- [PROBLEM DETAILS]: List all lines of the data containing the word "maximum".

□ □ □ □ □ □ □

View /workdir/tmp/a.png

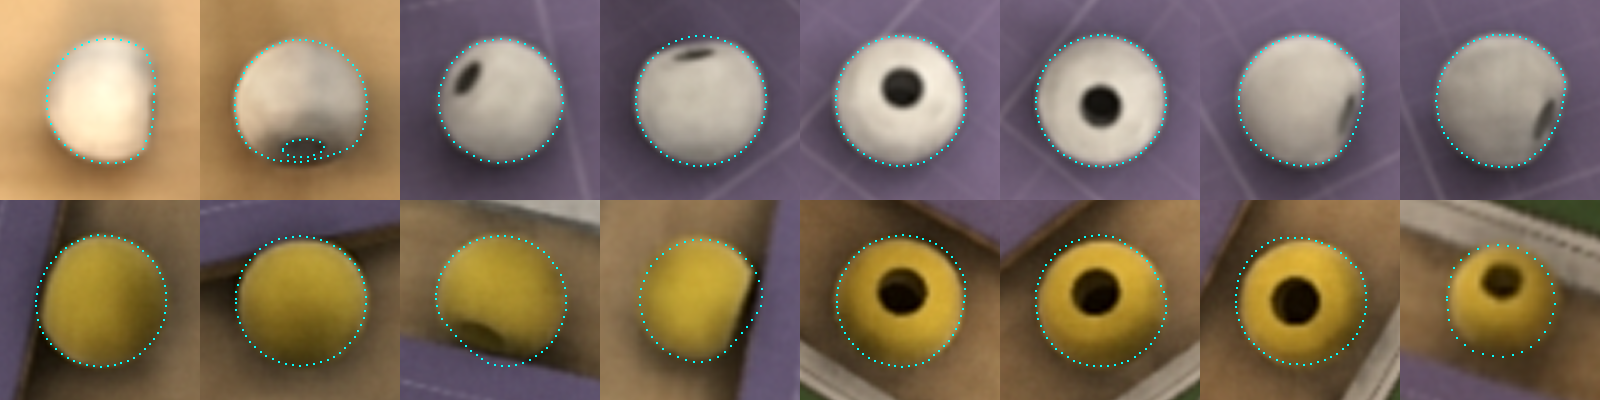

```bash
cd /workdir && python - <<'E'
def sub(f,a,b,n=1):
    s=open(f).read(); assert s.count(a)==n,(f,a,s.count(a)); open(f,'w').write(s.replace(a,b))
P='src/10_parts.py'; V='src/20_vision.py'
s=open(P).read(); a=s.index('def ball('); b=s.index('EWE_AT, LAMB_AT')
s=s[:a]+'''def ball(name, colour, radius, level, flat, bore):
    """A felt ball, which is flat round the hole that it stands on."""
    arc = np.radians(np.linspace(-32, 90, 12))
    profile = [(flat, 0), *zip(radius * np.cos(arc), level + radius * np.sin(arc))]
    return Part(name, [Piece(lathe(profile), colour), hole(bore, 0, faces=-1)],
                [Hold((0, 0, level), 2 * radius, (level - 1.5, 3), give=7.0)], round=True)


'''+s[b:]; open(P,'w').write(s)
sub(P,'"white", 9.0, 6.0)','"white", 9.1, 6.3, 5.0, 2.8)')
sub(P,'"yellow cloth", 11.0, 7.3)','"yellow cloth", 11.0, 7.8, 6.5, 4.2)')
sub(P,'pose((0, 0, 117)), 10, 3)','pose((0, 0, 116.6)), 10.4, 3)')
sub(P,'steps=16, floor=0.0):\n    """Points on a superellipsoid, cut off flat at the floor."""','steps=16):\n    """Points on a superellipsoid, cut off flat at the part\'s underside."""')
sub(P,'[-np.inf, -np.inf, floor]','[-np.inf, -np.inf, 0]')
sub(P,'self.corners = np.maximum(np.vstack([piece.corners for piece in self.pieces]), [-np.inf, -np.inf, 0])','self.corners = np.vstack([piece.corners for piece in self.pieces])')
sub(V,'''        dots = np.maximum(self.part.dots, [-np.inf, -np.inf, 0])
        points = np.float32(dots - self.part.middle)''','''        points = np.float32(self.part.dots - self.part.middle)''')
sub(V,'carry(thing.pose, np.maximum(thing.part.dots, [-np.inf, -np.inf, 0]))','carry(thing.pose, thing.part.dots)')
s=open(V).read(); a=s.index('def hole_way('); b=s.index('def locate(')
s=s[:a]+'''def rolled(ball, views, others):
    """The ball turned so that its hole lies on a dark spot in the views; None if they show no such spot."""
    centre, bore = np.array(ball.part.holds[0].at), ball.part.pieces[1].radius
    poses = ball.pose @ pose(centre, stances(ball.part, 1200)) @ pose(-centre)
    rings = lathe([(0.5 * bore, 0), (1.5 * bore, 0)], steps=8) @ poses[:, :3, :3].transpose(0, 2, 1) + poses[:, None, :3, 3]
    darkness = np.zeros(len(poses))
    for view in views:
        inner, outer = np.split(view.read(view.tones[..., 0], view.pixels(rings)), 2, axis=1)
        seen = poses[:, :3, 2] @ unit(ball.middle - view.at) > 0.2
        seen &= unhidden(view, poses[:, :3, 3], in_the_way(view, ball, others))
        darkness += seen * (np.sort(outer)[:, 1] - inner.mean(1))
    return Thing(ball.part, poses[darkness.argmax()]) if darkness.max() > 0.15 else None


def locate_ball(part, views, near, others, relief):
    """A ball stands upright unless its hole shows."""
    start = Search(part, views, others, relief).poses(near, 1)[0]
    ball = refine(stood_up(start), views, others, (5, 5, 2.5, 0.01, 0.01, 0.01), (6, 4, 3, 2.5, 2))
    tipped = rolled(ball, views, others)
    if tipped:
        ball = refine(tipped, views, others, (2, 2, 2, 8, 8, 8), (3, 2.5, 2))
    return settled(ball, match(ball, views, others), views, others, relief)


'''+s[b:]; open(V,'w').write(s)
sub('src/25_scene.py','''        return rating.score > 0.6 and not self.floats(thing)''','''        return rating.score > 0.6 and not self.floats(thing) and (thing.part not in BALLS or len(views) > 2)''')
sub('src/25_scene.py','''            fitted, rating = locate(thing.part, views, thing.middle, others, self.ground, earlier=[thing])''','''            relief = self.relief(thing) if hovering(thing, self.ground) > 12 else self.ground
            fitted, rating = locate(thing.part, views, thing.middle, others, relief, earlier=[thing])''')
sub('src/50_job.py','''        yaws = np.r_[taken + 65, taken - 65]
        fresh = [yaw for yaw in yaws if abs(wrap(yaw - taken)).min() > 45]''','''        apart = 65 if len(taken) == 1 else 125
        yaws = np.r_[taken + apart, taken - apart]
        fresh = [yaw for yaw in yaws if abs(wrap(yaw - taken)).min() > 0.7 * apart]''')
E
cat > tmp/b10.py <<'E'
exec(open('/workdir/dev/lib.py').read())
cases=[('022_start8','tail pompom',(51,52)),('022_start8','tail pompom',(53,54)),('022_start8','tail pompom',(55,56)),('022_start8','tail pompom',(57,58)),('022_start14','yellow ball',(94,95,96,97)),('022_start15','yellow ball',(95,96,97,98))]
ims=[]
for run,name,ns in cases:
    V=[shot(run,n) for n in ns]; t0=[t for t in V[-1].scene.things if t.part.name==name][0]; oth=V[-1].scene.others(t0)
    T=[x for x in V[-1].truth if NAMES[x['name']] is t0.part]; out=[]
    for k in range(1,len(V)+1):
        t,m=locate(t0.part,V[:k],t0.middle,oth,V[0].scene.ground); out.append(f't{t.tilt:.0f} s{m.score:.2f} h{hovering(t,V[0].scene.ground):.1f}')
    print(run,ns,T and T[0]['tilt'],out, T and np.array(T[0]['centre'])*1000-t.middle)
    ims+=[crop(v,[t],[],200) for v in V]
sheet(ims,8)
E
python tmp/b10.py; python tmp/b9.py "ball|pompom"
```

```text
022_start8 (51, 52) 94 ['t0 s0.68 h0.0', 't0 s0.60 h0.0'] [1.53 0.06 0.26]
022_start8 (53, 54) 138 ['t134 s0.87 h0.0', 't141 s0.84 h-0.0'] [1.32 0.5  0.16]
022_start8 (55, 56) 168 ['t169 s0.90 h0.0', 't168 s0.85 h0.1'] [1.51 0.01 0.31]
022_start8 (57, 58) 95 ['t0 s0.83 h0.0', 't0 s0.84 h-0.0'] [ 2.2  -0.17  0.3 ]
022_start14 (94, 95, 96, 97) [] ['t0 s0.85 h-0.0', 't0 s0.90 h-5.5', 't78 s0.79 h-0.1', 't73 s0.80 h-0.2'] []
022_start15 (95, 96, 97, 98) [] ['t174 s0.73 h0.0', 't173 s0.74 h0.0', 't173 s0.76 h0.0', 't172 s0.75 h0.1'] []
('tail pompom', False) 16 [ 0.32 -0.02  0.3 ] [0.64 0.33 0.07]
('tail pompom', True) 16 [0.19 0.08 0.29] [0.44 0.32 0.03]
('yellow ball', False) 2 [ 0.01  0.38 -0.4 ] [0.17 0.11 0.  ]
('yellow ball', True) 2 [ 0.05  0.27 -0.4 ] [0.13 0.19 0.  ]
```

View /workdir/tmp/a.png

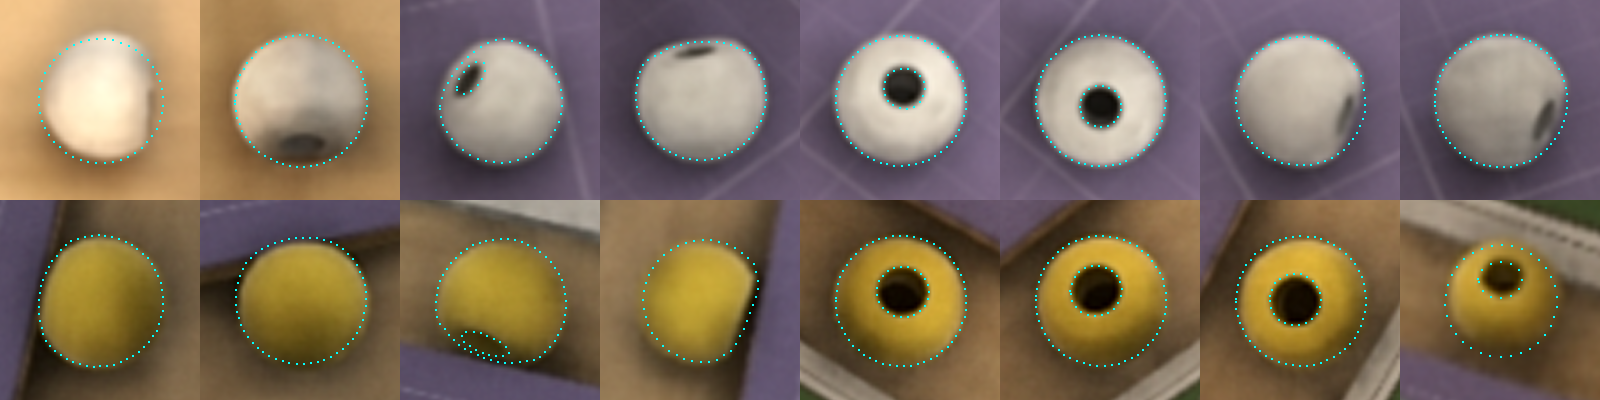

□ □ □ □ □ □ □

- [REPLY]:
sub(P,'self.corners = np.maximum(np.vstack([piece.corners for piece in self.pieces]), [-np.inf, -np.inf, 0])','self.corners = np.vstack([piece.corners for piece in self.pieces])')
sub(V,'''        dots = np.maximum(self.part.dots, [-np.inf, -np.inf, 0])
sub(V,'carry(thing.pose, np.maximum(thing.part.dots, [-np.inf, -np.inf, 0]))','carry(thing.pose, thing.part.dots)')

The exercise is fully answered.